Since then CNMs who want to attend homebirths have found it exceedingly difficult to obtain obstetrician supervision. That’s entirely appropriate! No one wants to supervise anyone who is a danger to babies.
The situation is startlingly analogous to the twins who play with matches. The number of deaths at homebirth in North Carolina is astronomical, but the state is like the parents who won’t remove the matches. The only fail-safe has been the requirement for physician supervision, since midwives on their own refuse to recognize the danger.
The midwives insists that they will now bear responsibility for their own outcomes:
Advocates say the law eliminates undue restrictions on qualified practitioners, and “inappropriate liability” for physicians.
That’s as reassuring as the 7 year old twins who promise they will be careful with matches.
In case, the legislators in North Carolina have trouble imagining what happens when unsupervised midwives are responsible for a homebirth death, they can look to Michigan for reference.
Three years after their baby died following a botched breech delivery at an Okemos birthing center, a DeWitt couple has been awarded $5 million in a lawsuit against the midwife in charge of their son’s birth.
Ingham County Circuit Judge Clinton Canady has ordered former nurse midwife Clarice Winkler to pay Sara and Jarad Snyder damages for the death of their son, Magnus, in 2011.
However, it’s unlikely the Snyders will collect any money because Winkler did not carry malpractice insurance, said the couple’s attorney, Brian McKeen.
What happened to Magnus?
Sara went into labor on April 8, 2011. After nearly six hours of pushing, Magnus was born up to the chest, but his head was stuck.
For seven minutes, according to the lawsuit, Winkler attempted to pull Magnus from Sara’s body. He was eventually freed but was born blue and lifeless.
Greenhouse called paramedics four minutes later when their efforts to revive him failed.
Magnus spent 13 days in Sparrow Hospital’s neonatal intensive care unit before passing away from severe brain damage and organ failure.
The only time he opened his eyes, Sara said, was the moment before he died.
How did the midwives who presided over Magnus’ birth take responsibility for his death?
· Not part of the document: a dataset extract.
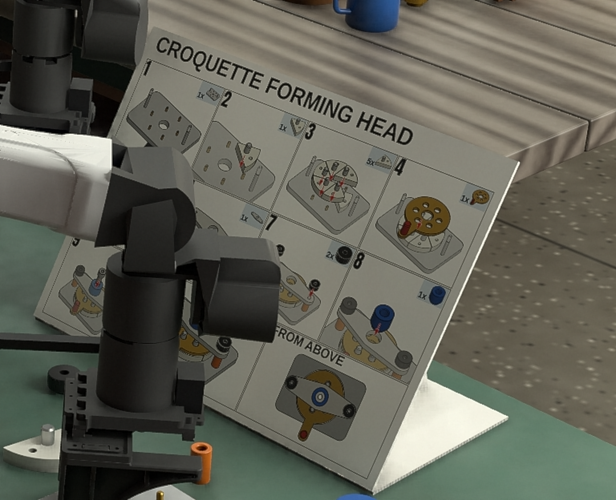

The Snyders originally sued Greenhouse Birth Center and three of the Greenhouse midwives who were present during Magnus’ birth — Winkler, nurse midwife Shelie Ross and a third midwife, Audra Post, who holds a non-nurse credential called certified professional midwife.
The midwives all filed for bankruptcy after the suit was filed.
In attempt to obtain some accountability, the Snyders filed a lawsuit against Winkler, the lead midwife. How did she respond?
She didn’t even bother to show up.
A baby died, and every single midwife involved washed her hands of the situation. Their concern extended only as far as protecting themselves and evading responsibility.
The conclusion is inescapable:
When midwives are so irresponsible and reckless with babies lives that obstetricians refuse to supervise them, only fools could imagine that the solution is to dispense with supervision. This is not a theoretical issue. The obstetricians’ refusal to supervise midwives is a direct consequence of babies who have died preventable deaths.
If this were healthcare, midwives would be drafting new and more stringent requirements both for supervision and to restrict homebirths.
But this is politics, so instead they are lobbying to free themselves of the last restriction on their irresponsible behavior.
The politicians are imagining the votes they might garner. The midwives are imagining the freedom from scrutiny they might obtain.
And no one but the obstetricians gives a damn about the babies who will die as a result.